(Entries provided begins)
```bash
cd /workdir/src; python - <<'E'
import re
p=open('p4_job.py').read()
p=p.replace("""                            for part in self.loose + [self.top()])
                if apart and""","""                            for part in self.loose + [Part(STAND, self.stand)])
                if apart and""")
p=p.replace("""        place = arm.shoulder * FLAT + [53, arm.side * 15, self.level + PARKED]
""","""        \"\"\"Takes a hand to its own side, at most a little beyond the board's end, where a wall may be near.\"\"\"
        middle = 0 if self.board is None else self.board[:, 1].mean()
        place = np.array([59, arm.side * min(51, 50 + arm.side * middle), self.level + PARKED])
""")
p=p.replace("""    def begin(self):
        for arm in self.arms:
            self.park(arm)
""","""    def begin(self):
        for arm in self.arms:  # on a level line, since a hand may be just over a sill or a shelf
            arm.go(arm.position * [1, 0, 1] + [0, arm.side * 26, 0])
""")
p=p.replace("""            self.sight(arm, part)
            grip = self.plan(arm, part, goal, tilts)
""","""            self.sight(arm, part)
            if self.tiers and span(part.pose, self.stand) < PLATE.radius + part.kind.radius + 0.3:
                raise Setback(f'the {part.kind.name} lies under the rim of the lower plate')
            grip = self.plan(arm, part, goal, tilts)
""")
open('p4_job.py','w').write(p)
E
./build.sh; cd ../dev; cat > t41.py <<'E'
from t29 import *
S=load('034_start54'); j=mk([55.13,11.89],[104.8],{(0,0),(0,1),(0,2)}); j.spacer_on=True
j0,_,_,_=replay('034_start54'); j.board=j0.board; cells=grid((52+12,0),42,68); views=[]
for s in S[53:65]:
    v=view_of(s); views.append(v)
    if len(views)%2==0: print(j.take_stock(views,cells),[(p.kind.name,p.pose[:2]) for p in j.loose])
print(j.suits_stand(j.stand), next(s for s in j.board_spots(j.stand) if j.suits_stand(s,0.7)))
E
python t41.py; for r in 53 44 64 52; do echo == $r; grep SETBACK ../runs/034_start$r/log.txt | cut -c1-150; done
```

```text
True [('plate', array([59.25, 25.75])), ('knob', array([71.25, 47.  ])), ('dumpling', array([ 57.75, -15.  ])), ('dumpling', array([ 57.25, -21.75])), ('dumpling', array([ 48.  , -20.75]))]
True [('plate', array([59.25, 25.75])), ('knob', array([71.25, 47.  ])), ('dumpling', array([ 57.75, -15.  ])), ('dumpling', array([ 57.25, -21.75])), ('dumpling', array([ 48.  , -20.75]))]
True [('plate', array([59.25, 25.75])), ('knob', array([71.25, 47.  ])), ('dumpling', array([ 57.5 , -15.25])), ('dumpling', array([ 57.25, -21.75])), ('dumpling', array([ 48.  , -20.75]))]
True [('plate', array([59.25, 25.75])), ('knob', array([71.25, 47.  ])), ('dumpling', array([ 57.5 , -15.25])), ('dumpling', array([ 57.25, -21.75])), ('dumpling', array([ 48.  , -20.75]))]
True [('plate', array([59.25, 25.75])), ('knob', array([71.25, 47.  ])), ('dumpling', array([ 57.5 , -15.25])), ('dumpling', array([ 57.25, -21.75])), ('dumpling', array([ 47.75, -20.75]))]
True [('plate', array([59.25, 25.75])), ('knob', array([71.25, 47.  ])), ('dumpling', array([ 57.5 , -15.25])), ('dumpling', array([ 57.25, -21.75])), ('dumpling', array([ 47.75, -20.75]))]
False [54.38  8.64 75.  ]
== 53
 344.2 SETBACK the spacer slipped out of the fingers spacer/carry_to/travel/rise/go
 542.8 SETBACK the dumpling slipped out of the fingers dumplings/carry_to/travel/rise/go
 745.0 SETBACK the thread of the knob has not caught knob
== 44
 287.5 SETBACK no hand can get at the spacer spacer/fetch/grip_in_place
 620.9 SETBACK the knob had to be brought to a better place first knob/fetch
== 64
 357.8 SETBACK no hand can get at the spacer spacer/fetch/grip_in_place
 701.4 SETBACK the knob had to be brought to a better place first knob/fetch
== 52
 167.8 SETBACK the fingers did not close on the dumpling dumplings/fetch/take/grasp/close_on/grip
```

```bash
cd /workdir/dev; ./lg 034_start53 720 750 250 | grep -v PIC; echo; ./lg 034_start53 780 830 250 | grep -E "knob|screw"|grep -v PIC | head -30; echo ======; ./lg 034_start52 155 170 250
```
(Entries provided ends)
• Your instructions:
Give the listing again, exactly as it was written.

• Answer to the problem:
```bash
cd /workdir/src; python - <<'E'
import re
p=open('p4_job.py').read()
p=p.replace("""                            for part in self.loose + [self.top()])
                if apart and""","""                            for part in self.loose + [Part(STAND, self.stand)])
                if apart and""")
p=p.replace("""        place = arm.shoulder * FLAT + [53, arm.side * 15, self.level + PARKED]
""","""        \"\"\"Takes a hand to its own side, at most a little beyond the board's end, where a wall may be near.\"\"\"
        middle = 0 if self.board is None else self.board[:, 1].mean()
        place = np.array([59, arm.side * min(51, 50 + arm.side * middle), self.level + PARKED])
""")
p=p.replace("""    def begin(self):
        for arm in self.arms:
            self.park(arm)
""","""    def begin(self):
        for arm in self.arms:  # on a level line, since a hand may be just over a sill or a shelf
            arm.go(arm.position * [1, 0, 1] + [0, arm.side * 26, 0])
""")
p=p.replace("""            self.sight(arm, part)
            grip = self.plan(arm, part, goal, tilts)
""","""            self.sight(arm, part)
            if self.tiers and span(part.pose, self.stand) < PLATE.radius + part.kind.radius + 0.3:
                raise Setback(f'the {part.kind.name} lies under the rim of the lower plate')
            grip = self.plan(arm, part, goal, tilts)
""")
open('p4_job.py','w').write(p)
E
./build.sh; cd ../dev; cat > t41.py <<'E'
from t29 import *
S=load('034_start54'); j=mk([55.13,11.89],[104.8],{(0,0),(0,1),(0,2)}); j.spacer_on=True
j0,_,_,_=replay('034_start54'); j.board=j0.board; cells=grid((52+12,0),42,68); views=[]
for s in S[53:65]:
    v=view_of(s); views.append(v)
    if len(views)%2==0: print(j.take_stock(views,cells),[(p.kind.name,p.pose[:2]) for p in j.loose])
print(j.suits_stand(j.stand), next(s for s in j.board_spots(j.stand) if j.suits_stand(s,0.7)))
E
python t41.py; for r in 53 44 64 52; do echo == $r; grep SETBACK ../runs/034_start$r/log.txt | cut -c1-150; done
```

```text
True [('plate', array([59.25, 25.75])), ('knob', array([71.25, 47.  ])), ('dumpling', array([ 57.75, -15.  ])), ('dumpling', array([ 57.25, -21.75])), ('dumpling', array([ 48.  , -20.75]))]
True [('plate', array([59.25, 25.75])), ('knob', array([71.25, 47.  ])), ('dumpling', array([ 57.75, -15.  ])), ('dumpling', array([ 57.25, -21.75])), ('dumpling', array([ 48.  , -20.75]))]
True [('plate', array([59.25, 25.75])), ('knob', array([71.25, 47.  ])), ('dumpling', array([ 57.5 , -15.25])), ('dumpling', array([ 57.25, -21.75])), ('dumpling', array([ 48.  , -20.75]))]
True [('plate', array([59.25, 25.75])), ('knob', array([71.25, 47.  ])), ('dumpling', array([ 57.5 , -15.25])), ('dumpling', array([ 57.25, -21.75])), ('dumpling', array([ 48.  , -20.75]))]
True [('plate', array([59.25, 25.75])), ('knob', array([71.25, 47.  ])), ('dumpling', array([ 57.5 , -15.25])), ('dumpling', array([ 57.25, -21.75])), ('dumpling', array([ 47.75, -20.75]))]
True [('plate', array([59.25, 25.75])), ('knob', array([71.25, 47.  ])), ('dumpling', array([ 57.5 , -15.25])), ('dumpling', array([ 57.25, -21.75])), ('dumpling', array([ 47.75, -20.75]))]
False [54.38  8.64 75.  ]
== 53
 344.2 SETBACK the spacer slipped out of the fingers spacer/carry_to/travel/rise/go
 542.8 SETBACK the dumpling slipped out of the fingers dumplings/carry_to/travel/rise/go
 745.0 SETBACK the thread of the knob has not caught knob
== 44
 287.5 SETBACK no hand can get at the spacer spacer/fetch/grip_in_place
 620.9 SETBACK the knob had to be brought to a better place first knob/fetch
== 64
 357.8 SETBACK no hand can get at the spacer spacer/fetch/grip_in_place
 701.4 SETBACK the knob had to be brought to a better place first knob/fetch
== 52
 167.8 SETBACK the fingers did not close on the dumpling dumplings/fetch/take/grasp/close_on/grip
```

```bash
cd /workdir/dev; ./lg 034_start53 720 750 250 | grep -v PIC; echo; ./lg 034_start53 780 830 250 | grep -E "knob|screw"|grep -v PIC | head -30; echo ======; ./lg 034_start52 155 170 250
```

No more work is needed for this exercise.